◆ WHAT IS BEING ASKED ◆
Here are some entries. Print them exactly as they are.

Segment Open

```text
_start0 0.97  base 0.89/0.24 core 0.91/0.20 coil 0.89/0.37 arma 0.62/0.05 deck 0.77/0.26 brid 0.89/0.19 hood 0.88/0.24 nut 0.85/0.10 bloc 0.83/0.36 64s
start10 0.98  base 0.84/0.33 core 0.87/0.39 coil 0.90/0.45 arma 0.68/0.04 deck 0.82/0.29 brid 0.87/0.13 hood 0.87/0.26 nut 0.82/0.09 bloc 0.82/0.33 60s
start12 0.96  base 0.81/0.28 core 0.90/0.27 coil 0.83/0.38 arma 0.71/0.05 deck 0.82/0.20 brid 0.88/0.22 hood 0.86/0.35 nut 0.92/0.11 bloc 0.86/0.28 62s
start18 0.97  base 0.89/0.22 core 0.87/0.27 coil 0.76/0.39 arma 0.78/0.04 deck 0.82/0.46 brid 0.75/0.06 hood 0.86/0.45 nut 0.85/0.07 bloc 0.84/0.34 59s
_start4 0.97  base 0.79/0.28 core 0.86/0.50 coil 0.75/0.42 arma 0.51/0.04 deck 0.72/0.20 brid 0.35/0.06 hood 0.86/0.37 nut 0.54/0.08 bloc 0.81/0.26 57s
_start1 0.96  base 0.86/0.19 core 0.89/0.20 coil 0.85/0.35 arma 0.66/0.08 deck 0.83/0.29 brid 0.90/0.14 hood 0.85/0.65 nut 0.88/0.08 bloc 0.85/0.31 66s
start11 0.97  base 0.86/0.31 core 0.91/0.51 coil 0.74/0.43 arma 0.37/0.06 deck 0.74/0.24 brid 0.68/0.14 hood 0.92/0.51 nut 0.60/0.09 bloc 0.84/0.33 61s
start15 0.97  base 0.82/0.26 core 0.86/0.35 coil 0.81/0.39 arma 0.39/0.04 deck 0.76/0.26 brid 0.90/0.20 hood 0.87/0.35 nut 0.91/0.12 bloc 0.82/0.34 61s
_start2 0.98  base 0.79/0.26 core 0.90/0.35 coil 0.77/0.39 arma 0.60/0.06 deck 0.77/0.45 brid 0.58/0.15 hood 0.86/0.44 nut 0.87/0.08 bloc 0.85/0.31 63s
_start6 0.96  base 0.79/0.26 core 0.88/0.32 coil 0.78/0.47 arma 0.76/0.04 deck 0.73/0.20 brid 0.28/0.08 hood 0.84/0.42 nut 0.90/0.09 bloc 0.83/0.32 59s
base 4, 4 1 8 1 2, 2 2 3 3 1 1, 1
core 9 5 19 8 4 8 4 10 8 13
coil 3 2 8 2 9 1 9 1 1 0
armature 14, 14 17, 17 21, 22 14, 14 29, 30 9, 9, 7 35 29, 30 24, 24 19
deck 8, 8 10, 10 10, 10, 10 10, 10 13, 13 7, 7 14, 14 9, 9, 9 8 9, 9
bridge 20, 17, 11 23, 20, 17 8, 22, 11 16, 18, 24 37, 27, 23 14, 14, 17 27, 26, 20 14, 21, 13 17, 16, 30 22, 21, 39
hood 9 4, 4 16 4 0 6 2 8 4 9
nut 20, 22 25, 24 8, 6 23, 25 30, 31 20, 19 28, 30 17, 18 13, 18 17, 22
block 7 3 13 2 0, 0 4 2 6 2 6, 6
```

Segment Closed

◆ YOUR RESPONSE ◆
```text
_start0 0.97  base 0.89/0.24 core 0.91/0.20 coil 0.89/0.37 arma 0.62/0.05 deck 0.77/0.26 brid 0.89/0.19 hood 0.88/0.24 nut 0.85/0.10 bloc 0.83/0.36 64s
start10 0.98  base 0.84/0.33 core 0.87/0.39 coil 0.90/0.45 arma 0.68/0.04 deck 0.82/0.29 brid 0.87/0.13 hood 0.87/0.26 nut 0.82/0.09 bloc 0.82/0.33 60s
start12 0.96  base 0.81/0.28 core 0.90/0.27 coil 0.83/0.38 arma 0.71/0.05 deck 0.82/0.20 brid 0.88/0.22 hood 0.86/0.35 nut 0.92/0.11 bloc 0.86/0.28 62s
start18 0.97  base 0.89/0.22 core 0.87/0.27 coil 0.76/0.39 arma 0.78/0.04 deck 0.82/0.46 brid 0.75/0.06 hood 0.86/0.45 nut 0.85/0.07 bloc 0.84/0.34 59s
_start4 0.97  base 0.79/0.28 core 0.86/0.50 coil 0.75/0.42 arma 0.51/0.04 deck 0.72/0.20 brid 0.35/0.06 hood 0.86/0.37 nut 0.54/0.08 bloc 0.81/0.26 57s
_start1 0.96  base 0.86/0.19 core 0.89/0.20 coil 0.85/0.35 arma 0.66/0.08 deck 0.83/0.29 brid 0.90/0.14 hood 0.85/0.65 nut 0.88/0.08 bloc 0.85/0.31 66s
start11 0.97  base 0.86/0.31 core 0.91/0.51 coil 0.74/0.43 arma 0.37/0.06 deck 0.74/0.24 brid 0.68/0.14 hood 0.92/0.51 nut 0.60/0.09 bloc 0.84/0.33 61s
start15 0.97  base 0.82/0.26 core 0.86/0.35 coil 0.81/0.39 arma 0.39/0.04 deck 0.76/0.26 brid 0.90/0.20 hood 0.87/0.35 nut 0.91/0.12 bloc 0.82/0.34 61s
_start2 0.98  base 0.79/0.26 core 0.90/0.35 coil 0.77/0.39 arma 0.60/0.06 deck 0.77/0.45 brid 0.58/0.15 hood 0.86/0.44 nut 0.87/0.08 bloc 0.85/0.31 63s
_start6 0.96  base 0.79/0.26 core 0.88/0.32 coil 0.78/0.47 arma 0.76/0.04 deck 0.73/0.20 brid 0.28/0.08 hood 0.84/0.42 nut 0.90/0.09 bloc 0.83/0.32 59s
base 4, 4 1 8 1 2, 2 2 3 3 1 1, 1
core 9 5 19 8 4 8 4 10 8 13
coil 3 2 8 2 9 1 9 1 1 0
armature 14, 14 17, 17 21, 22 14, 14 29, 30 9, 9, 7 35 29, 30 24, 24 19
deck 8, 8 10, 10 10, 10, 10 10, 10 13, 13 7, 7 14, 14 9, 9, 9 8 9, 9
bridge 20, 17, 11 23, 20, 17 8, 22, 11 16, 18, 24 37, 27, 23 14, 14, 17 27, 26, 20 14, 21, 13 17, 16, 30 22, 21, 39
hood 9 4, 4 16 4 0 6 2 8 4 9
nut 20, 22 25, 24 8, 6 23, 25 30, 31 20, 19 28, 30 17, 18 13, 18 17, 22
block 7 3 13 2 0, 0 4 2 6 2 6, 6
```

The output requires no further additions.